5. Learned Additional Public Prosecutor appearing for the State, on the other hand, has submitted that even though there is no specific reference to filing of any bail application inn connection with Crime No. 37 of 2006, since the offences committed on both the occasions are similar and since there is reference to commission of the offence in Cr. No, 44 of 2006, it must be taken that the detaining authority was aware of the alleged involvement of the detenu in earlier case and cannot be said that there has been non-application of mind.

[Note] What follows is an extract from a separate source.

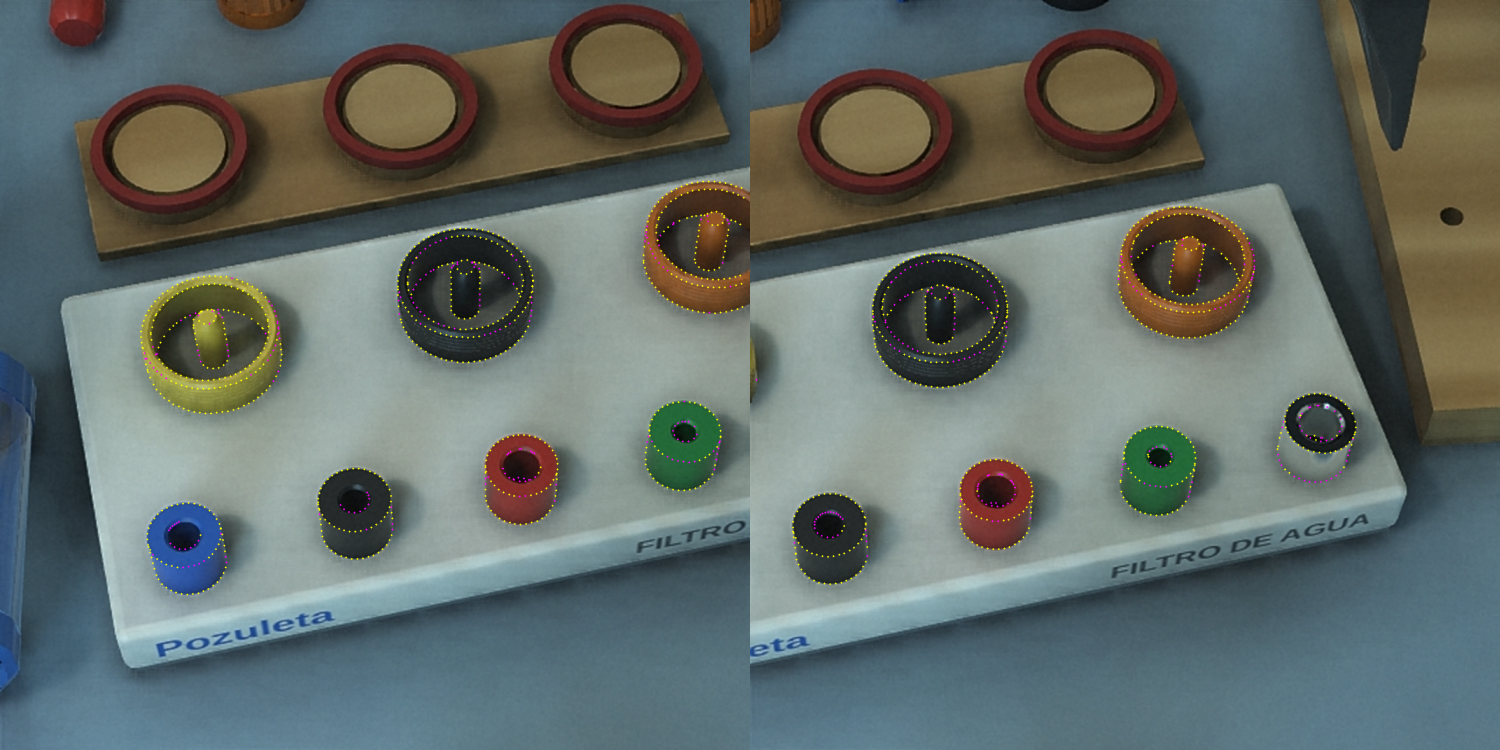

6. Non-application of mind is on account of the fact that the detenu has been remanded in connection with two cases, but the detaining authority has referred to the possibility of the detenu being released on bail by referring to the bail Applications Crl. M.P. Nos. 4007 and 4050 of 2006, which had been filed in Cr. No. 44 of 2006. In other words, the detaining authority has not at all considered the possibility of the detenu being released in other case. Even if bail order would have been passed in Cr. No, 44 of 2006, the detenu would be still detained in prison as no ball application had been filed in connection with the earlier case, i.e., Cr. No. 37 of 2006. The detaining authority has not at all applied his mind to the aforesaid aspect. As a matter of fact, almost on similar circumstances, the Division Bench in 2006 (1) CTC 340 (cited supra) had quashed such detention on account of the fact that the detaining authority had only referred to filing of bail application in one crime and there is no reference to filing of ball application in connection with other similar crime.
7. In view of the aforesaid, we are constrained to quash the order of detention, even though the allegations against the detenu were quite serious in nature and the detenu alleged to be a habitual offender. The Habeas Corpus Petition is allowed and the order of detention is set aside and the detenu is directed to be set at liberty forthwith from the custody unless he is required in connection with any other case.